Today my reading and watching crossed paths (not simultaneously). Visiting some friends recently, I was mentioning my 'list of foods' (from "Eat Right 4 Your Blood Type"), and they pulled a book off of the shelf to share: "The Antioxidant Miracle". Today I flipped to PBS and heard a lot of the 'lingo' from the latter book and thought perhaps I was listening to the author (I ran to find the book to check the author's name, "Lester Packer"). That wasn't the case. Instead, I learned that yet another individual, Nicholas Perricone, had similar perspectives all based on additional research (hmmm, two people with similar conclusions based on their own observations or drawing conclusions from even really old research, rethought). Unfortunately, I had tuned in for the last 10 minutes of the presentation, so I had to quickly uncover more details.
As I attempted to learn more (to update the supplement shopping list I was going to fill this evening), I uncovered the transcript of a Larry King interview with the doctor (a dermatologist by practice). Here's where the story bears relevance.
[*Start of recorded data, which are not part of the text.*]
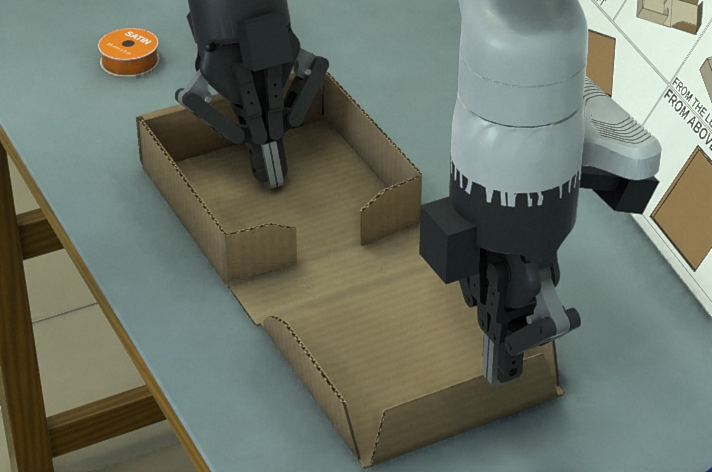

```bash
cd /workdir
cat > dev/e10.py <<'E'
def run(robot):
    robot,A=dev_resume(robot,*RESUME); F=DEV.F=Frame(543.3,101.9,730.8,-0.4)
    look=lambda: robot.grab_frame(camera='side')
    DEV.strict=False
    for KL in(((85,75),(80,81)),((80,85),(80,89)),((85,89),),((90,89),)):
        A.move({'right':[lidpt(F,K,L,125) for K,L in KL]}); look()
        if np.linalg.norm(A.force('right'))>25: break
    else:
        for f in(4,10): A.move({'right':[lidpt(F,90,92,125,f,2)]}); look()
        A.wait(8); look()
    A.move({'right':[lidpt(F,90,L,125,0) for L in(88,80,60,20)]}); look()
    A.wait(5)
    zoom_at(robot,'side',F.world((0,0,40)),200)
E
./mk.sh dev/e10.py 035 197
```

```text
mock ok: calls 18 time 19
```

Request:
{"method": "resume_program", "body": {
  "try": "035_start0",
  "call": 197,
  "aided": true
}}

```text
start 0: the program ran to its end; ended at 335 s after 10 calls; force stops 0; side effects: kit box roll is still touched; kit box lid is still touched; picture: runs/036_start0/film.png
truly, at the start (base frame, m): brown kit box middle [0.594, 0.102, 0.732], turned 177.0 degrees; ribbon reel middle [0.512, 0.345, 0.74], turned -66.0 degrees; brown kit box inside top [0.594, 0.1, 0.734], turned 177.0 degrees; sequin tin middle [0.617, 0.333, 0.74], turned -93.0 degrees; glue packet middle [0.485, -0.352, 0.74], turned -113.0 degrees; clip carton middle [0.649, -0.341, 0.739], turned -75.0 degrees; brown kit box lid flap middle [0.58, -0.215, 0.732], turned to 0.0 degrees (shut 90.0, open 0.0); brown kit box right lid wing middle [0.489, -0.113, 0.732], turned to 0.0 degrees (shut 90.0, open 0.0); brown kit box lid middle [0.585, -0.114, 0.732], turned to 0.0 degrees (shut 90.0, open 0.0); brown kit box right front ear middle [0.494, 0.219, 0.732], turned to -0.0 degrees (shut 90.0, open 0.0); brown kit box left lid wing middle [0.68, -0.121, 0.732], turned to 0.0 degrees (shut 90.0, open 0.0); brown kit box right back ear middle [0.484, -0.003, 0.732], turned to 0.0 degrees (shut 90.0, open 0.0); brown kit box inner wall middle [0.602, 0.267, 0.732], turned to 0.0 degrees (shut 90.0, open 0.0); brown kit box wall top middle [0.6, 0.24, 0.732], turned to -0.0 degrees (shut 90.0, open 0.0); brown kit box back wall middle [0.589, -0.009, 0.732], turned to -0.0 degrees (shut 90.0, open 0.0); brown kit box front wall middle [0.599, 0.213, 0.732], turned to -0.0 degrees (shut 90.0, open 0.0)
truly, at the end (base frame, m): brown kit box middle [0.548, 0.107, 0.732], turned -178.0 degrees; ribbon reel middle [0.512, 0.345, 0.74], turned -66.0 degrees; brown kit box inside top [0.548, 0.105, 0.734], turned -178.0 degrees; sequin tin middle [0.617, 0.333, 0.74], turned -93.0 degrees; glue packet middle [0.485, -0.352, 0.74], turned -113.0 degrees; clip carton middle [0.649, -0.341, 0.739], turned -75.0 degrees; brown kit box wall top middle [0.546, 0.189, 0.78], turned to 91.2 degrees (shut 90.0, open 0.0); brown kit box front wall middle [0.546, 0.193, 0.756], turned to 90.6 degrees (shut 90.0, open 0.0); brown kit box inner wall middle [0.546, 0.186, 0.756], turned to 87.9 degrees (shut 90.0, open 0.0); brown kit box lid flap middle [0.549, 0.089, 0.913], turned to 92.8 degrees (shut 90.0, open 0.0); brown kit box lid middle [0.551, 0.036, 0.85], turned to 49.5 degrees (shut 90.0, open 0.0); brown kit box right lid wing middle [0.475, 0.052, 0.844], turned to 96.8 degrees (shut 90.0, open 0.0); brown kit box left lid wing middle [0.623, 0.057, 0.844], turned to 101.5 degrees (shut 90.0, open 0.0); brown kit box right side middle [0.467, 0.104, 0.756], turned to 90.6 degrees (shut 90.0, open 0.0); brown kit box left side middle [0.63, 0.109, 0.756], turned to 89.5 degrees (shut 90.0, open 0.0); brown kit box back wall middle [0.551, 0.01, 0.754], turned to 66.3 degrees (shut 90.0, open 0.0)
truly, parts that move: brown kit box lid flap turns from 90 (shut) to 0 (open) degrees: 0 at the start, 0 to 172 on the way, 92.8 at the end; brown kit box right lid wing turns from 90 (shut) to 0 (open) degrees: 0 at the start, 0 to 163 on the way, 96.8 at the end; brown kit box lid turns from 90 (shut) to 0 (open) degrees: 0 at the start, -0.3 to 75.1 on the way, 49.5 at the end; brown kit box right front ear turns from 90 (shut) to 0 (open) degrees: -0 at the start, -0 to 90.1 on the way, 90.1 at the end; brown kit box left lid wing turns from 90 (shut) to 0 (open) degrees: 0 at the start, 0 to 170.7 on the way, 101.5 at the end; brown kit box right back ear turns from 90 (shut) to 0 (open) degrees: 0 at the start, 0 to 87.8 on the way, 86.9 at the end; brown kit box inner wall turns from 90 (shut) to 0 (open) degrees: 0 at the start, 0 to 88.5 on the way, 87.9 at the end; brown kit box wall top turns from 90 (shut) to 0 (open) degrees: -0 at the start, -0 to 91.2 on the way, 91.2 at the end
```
Larry asked the doctor about the purpose of a storefront he has on Madison Avenue. Dr. Perricone replied: "The store is basically an information center. I believe that the health care industry and beauty industry is going to merge so what people need is good information so you come to the store, we have registered dietitians, we have skin specialists, there is a library there, there are video screens, you can sit and learn and think about what's happening, complete evaluation, medical history, what you should be eating, vitamins to be taken, what are your skin problems. The idea is that information is the key. If people have good information, they can take very good care of themselves."
Experiential and educational shopping...something even I created a concept for just as an exercise for a destination 'village'. Any other good examples of 'immersive' commerce?